Europe’s near silence – with notable exceptions – for so long in the face of such an assault partly owes to the tragedy that Israel suffered on 7 October 2023 and an understandable sense that Europe needed to stand by the country in a moment of trauma and need. Many European officials also subscribed to the view that Hamas, which the EU designates as a terrorist organisation, could not be allowed to walk away from that day’s crimes unpunished or continue to threaten Israel’s security. But as the horror in Gaza has mounted, and an increasing number of former Israeli military and civilian leaders have condemned the campaign, Europe’s inaction will go down not only as among its gravest moral failings in recent memory, but as an immense disservice to Israelis themselves. If Israel is still reeling from Hamas’s atrocities nearly twenty months ago and the hostages’ continued torment, coming to terms with the appalling suffering the subsequent assault has inflicted on Gaza will scar Israeli society for decades. A better and braver friend would have spoken out earlier and louder.

What matters now is that Europe acts. Even if Israel’s offensive ends today, the future of Gaza – much of it under rubble, its society torn apart, its children malnourished and traumatised – remains unclear. But it is hard to imagine the strip ever recovering if the next phase of operations proceeds as planned.
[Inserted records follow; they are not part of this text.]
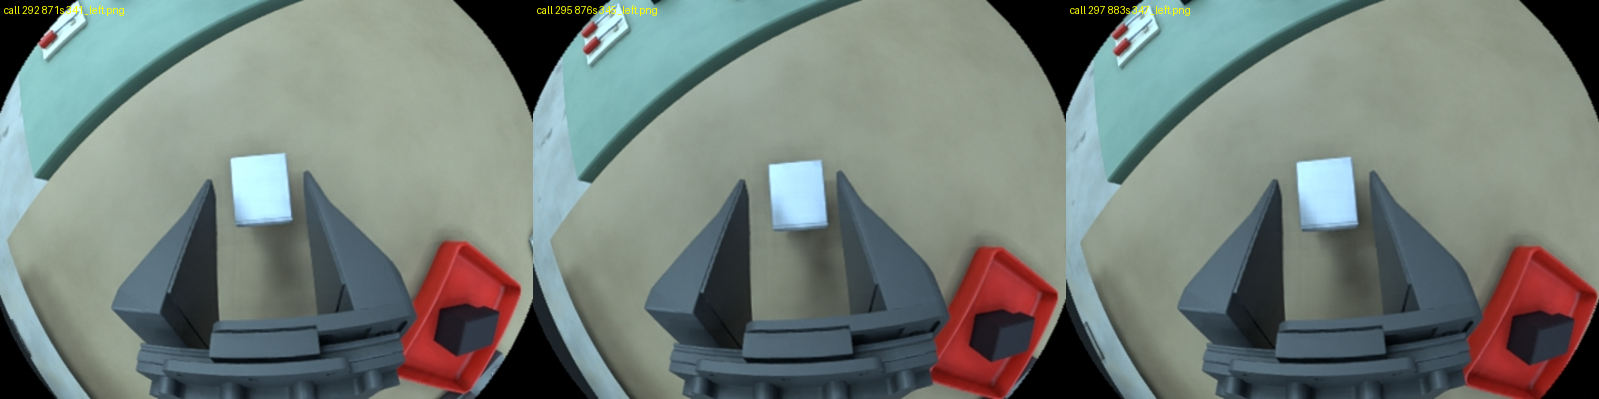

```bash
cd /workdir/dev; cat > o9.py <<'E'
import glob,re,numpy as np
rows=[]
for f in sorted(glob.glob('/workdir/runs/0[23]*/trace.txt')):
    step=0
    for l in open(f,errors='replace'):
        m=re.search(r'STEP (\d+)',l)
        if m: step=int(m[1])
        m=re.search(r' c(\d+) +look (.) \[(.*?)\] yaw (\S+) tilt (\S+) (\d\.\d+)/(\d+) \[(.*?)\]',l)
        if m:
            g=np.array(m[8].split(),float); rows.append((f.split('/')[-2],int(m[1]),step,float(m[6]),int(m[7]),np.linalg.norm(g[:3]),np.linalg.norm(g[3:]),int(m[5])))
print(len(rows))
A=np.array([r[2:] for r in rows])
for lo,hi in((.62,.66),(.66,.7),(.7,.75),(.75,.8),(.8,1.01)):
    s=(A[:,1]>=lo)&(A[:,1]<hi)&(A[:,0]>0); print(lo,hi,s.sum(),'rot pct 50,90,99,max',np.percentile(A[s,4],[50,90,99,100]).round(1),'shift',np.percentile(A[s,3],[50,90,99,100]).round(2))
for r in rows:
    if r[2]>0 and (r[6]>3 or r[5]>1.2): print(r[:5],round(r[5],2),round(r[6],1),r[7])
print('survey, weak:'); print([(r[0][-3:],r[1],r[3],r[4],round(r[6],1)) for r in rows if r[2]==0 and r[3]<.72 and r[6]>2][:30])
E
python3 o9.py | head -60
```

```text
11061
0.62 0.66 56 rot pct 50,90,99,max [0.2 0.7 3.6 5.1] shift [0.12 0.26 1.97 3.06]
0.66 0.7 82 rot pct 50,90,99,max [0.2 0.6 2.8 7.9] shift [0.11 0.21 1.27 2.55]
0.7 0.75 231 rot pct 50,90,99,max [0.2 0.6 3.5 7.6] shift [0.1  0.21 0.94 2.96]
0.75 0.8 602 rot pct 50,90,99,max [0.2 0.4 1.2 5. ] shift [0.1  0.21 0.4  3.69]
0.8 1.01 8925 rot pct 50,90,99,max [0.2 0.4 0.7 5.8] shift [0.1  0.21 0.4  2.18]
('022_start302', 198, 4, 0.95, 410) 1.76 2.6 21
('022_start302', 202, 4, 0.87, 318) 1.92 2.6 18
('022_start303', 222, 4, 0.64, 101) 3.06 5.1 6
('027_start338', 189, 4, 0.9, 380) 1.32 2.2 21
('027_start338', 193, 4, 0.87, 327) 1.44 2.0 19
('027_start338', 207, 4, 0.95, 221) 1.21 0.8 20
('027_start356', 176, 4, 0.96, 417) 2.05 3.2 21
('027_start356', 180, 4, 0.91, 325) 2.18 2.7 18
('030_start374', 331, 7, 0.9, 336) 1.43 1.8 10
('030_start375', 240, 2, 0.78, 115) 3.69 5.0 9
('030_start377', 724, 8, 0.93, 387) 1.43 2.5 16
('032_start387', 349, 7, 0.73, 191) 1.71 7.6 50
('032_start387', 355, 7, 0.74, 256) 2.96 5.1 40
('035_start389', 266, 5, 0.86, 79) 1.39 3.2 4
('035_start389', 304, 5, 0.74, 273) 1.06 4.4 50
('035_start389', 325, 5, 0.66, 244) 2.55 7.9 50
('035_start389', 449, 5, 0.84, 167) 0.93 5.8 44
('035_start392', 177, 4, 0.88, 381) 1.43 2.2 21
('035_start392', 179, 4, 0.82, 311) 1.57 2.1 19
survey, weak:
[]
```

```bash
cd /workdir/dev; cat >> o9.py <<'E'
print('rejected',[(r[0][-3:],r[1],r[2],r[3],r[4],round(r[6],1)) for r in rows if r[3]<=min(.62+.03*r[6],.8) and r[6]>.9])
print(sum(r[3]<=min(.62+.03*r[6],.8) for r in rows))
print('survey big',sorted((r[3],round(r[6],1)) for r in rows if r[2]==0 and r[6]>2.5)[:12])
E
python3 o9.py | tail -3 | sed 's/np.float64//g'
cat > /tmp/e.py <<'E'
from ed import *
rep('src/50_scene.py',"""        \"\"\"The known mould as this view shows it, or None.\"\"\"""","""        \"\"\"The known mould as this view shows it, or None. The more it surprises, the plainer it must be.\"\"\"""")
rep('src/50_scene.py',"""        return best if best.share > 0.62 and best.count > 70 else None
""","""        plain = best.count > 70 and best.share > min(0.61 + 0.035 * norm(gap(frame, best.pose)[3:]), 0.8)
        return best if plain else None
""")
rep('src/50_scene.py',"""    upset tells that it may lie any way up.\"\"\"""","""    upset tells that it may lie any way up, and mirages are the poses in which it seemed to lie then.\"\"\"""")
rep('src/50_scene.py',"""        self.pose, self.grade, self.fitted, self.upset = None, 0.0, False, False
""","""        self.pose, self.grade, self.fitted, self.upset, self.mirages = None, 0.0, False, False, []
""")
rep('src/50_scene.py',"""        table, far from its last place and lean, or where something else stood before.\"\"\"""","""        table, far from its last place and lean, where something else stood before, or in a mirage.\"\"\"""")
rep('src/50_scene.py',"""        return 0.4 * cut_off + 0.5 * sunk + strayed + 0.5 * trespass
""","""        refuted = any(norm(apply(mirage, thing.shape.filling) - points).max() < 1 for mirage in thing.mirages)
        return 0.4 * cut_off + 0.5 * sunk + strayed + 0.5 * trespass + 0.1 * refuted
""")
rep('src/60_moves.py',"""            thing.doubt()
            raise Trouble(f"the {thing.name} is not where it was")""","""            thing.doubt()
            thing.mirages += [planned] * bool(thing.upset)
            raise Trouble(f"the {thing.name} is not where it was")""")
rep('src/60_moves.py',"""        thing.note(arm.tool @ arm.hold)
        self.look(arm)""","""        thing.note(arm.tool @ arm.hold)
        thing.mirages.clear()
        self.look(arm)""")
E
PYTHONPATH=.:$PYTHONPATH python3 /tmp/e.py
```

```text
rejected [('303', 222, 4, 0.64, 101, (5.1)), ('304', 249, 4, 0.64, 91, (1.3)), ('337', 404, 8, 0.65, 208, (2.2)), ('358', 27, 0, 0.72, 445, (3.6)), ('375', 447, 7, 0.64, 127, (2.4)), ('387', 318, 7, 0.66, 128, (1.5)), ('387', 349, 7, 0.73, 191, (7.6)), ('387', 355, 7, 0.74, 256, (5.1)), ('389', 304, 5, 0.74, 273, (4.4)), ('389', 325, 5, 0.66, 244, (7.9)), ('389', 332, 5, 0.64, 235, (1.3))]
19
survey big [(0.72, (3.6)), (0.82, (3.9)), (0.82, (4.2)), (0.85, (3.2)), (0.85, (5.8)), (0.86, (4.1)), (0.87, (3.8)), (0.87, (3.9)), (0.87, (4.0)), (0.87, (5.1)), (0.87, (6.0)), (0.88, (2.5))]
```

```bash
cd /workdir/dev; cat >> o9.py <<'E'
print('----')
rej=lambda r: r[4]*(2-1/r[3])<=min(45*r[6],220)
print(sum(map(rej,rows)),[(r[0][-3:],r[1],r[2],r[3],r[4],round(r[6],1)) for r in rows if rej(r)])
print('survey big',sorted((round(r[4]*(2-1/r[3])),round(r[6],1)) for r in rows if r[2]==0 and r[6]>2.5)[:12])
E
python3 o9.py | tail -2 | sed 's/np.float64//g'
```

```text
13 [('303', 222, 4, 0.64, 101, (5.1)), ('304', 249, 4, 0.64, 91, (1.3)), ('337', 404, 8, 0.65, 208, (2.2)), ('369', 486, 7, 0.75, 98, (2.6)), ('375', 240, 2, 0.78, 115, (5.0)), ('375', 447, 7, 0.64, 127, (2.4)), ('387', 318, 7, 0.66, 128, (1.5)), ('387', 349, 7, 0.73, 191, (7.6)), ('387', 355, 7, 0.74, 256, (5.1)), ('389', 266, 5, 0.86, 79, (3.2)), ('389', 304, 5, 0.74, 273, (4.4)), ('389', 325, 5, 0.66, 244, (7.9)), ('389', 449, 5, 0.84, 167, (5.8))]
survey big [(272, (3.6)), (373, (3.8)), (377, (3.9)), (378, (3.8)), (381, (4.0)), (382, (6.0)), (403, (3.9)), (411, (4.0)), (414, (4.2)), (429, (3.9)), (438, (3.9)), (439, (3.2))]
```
Europe alone cannot rein in Netanyahu; only stronger pressure from Washington can push him into the ceasefire deal that, for all Hamas’s own intransigence, has long been on the table and would free the hostages, forge a path to Israel’s security and stop the devastation and mass displacement in Gaza. Europe’s leaders can, however, make clear to Israelis that their government has crossed a line and that what is being done in Gaza is indefensible. They should impose immediate measures – at least an end to weapons deliveries, sanctions and trade restrictions – to be lifted only when Israel halts its military campaign and returns to negotiations to get the hostages out and chart Gaza’s future. They should threaten other steps if the siege and bombardment continue. At a time when much of the Middle East wants to turn a page on the region’s wars, Netanyahu is driving Israel to ruin. Words alone will not stop him.